Researchers have developed a prototype prosthetic hand that sends information two ways: from the brain to the hand and vice versa. The mind-controlled hand, which is connected by electrodes to two of the primary nerves in the arm, is being called "the first prosthetic that will provide real-time sensory feedback for grasping" by Silvestro Micera of the École Polytechnique Fédérale de Lausanne in Switzerland, who is leading work on the project.

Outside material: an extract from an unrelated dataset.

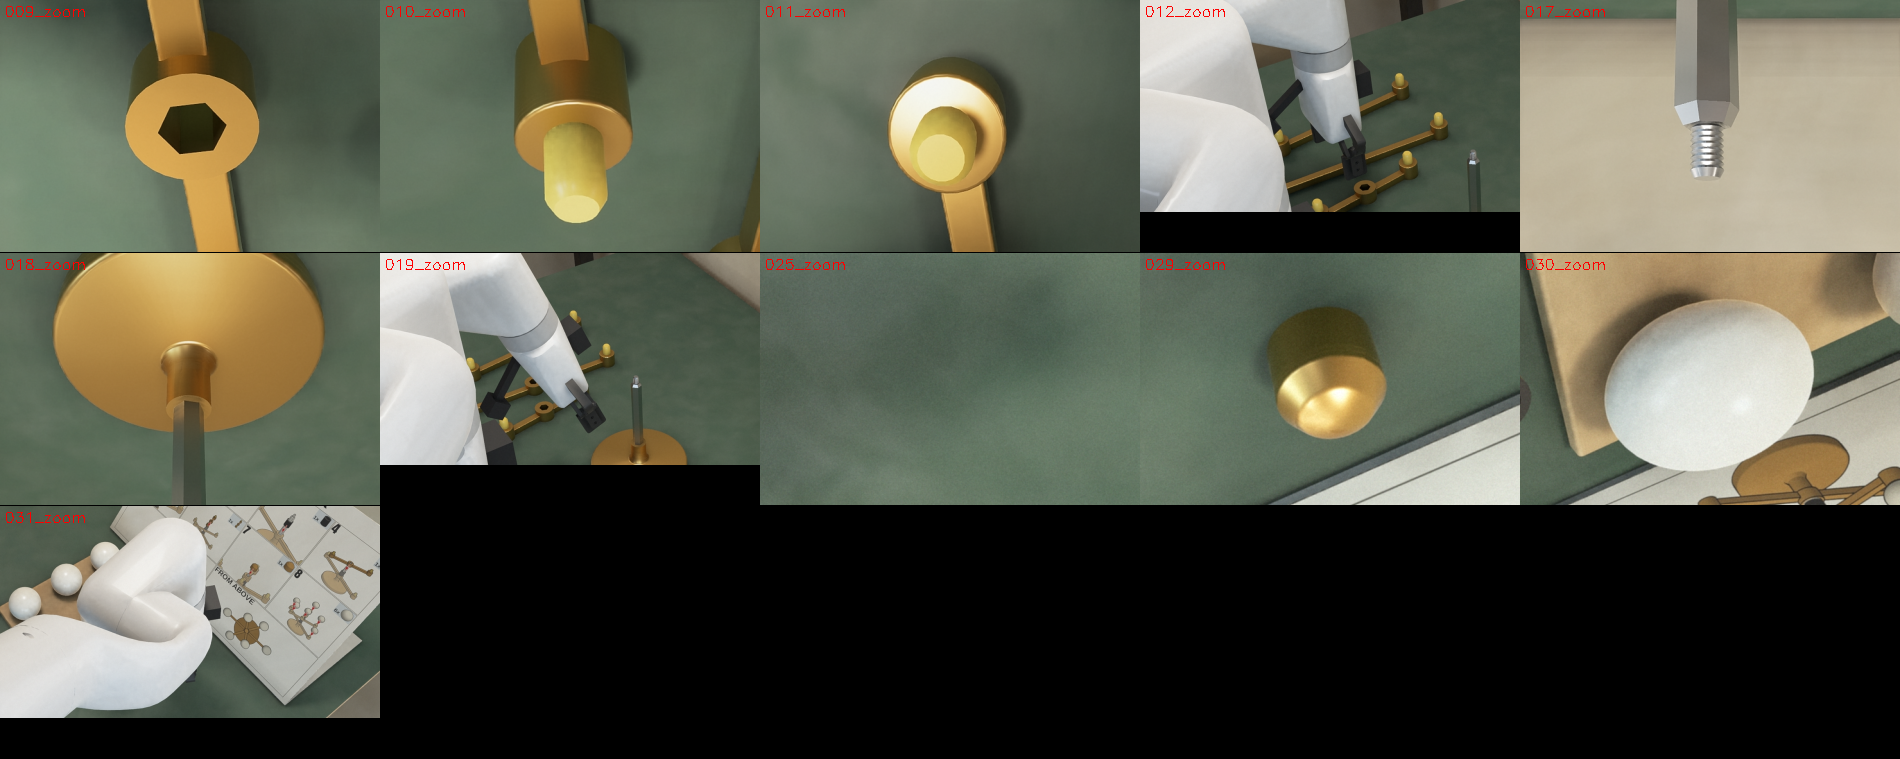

Yesterday, at the 2013 Annual Meeting of the American Association for the Advancement of Science in Boston, Micera revealed the results of a four-week trial from 2009 in which an earlier prototype of the hand was attached to an amputee named Pierpaolo Petruzziello. Intraneural electrodes implanted into his arm allowed him to communicate with — and receive information from — the prosthetic, though the device wasn't attached directly to his arm for the trial. Petruzziello was able to move the bionic hand's fingers and grasp items (see video below), and he reported that he could feel when it was pricked with needles. The trial reinforced researchers' findings that they could decode nerve signals received from the brain to control the prosthetic, and that they could send senses of feeling back to the brain.

Now, researchers have announced plans for a new clinical trial in which an unnamed Italian man in his 20s who lost his arm in an accident will have a new prototype of the device attached to his body for a month. The new version provides sensory feedback from the fingers, palm, and wrists, according to a report from The Independent. Like the previous trial, wires from the electrodes that provide communication between the subject and the prosthetic will be external, and it isn't safe for the patient to be connected for more than a month. The development is the latest in a line of improvements in limb replacement, like the research from the Rehabilitation Institute of Chicago Center for Bionic Medicine that let a man climb the Willis Tower with a mind-controlled "bionic" leg.